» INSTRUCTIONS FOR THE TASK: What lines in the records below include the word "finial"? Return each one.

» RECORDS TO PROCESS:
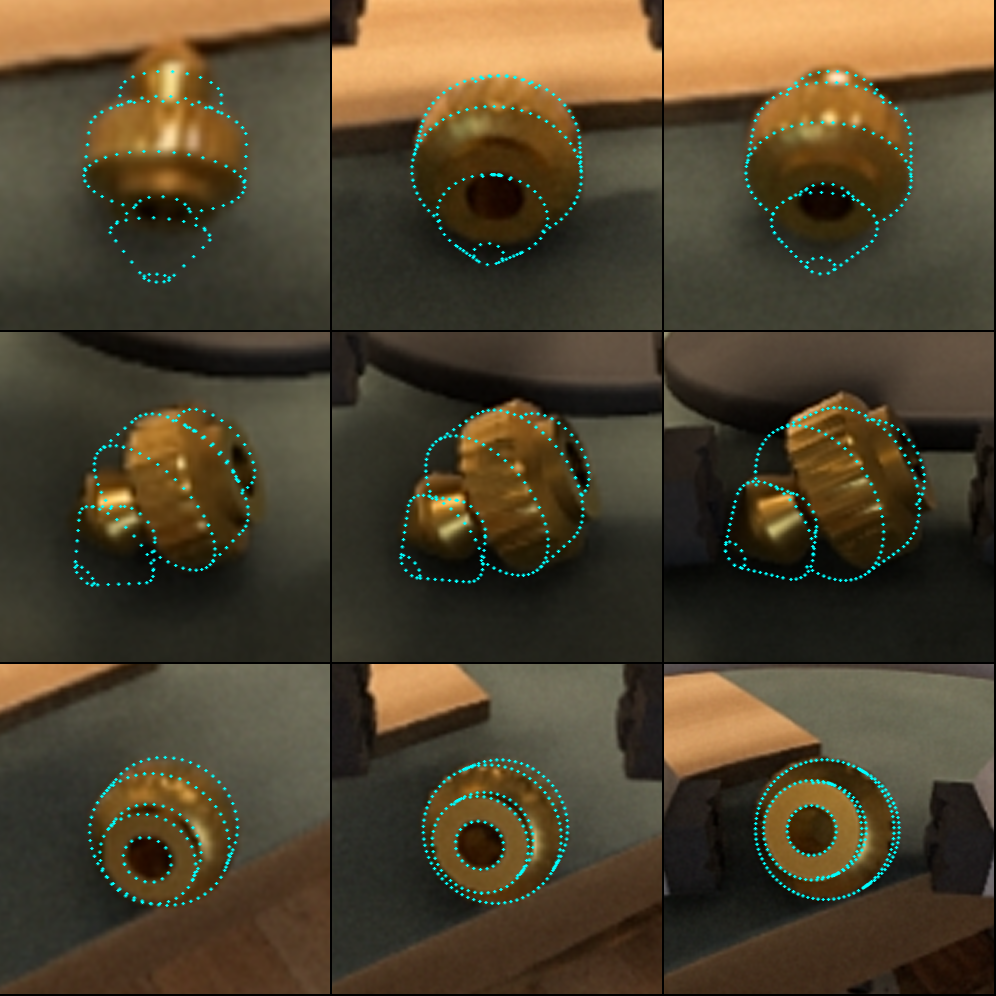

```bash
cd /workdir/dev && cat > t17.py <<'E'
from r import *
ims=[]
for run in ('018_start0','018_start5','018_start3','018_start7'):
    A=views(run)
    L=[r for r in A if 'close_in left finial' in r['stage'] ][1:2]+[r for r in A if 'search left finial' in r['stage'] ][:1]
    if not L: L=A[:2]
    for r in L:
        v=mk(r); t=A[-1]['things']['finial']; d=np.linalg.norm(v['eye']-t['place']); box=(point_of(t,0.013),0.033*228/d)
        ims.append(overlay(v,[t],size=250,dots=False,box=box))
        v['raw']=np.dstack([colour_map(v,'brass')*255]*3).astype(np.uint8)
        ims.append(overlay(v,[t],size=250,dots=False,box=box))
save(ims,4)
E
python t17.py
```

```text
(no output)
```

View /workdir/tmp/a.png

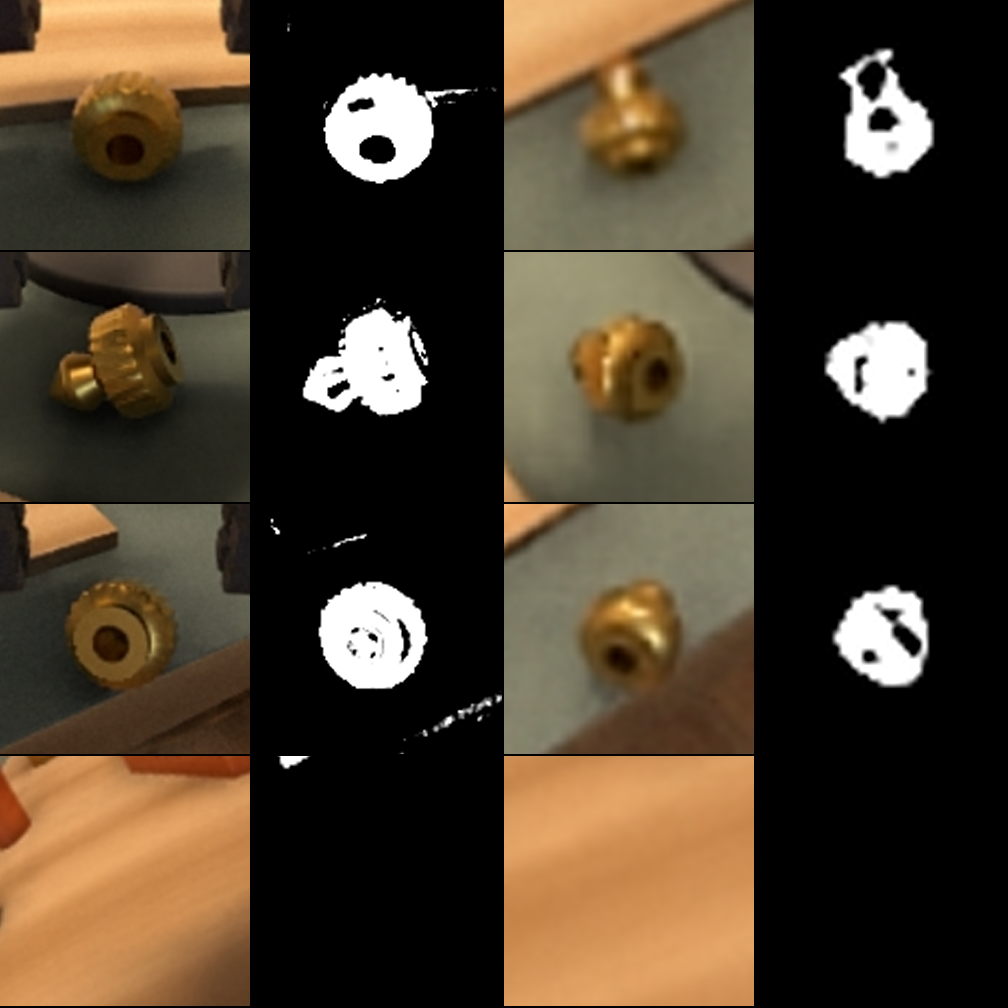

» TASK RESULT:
    L=[r for r in A if 'close_in left finial' in r['stage'] ][1:2]+[r for r in A if 'search left finial' in r['stage'] ][:1]
        v=mk(r); t=A[-1]['things']['finial']; d=np.linalg.norm(v['eye']-t['place']); box=(point_of(t,0.013),0.033*228/d)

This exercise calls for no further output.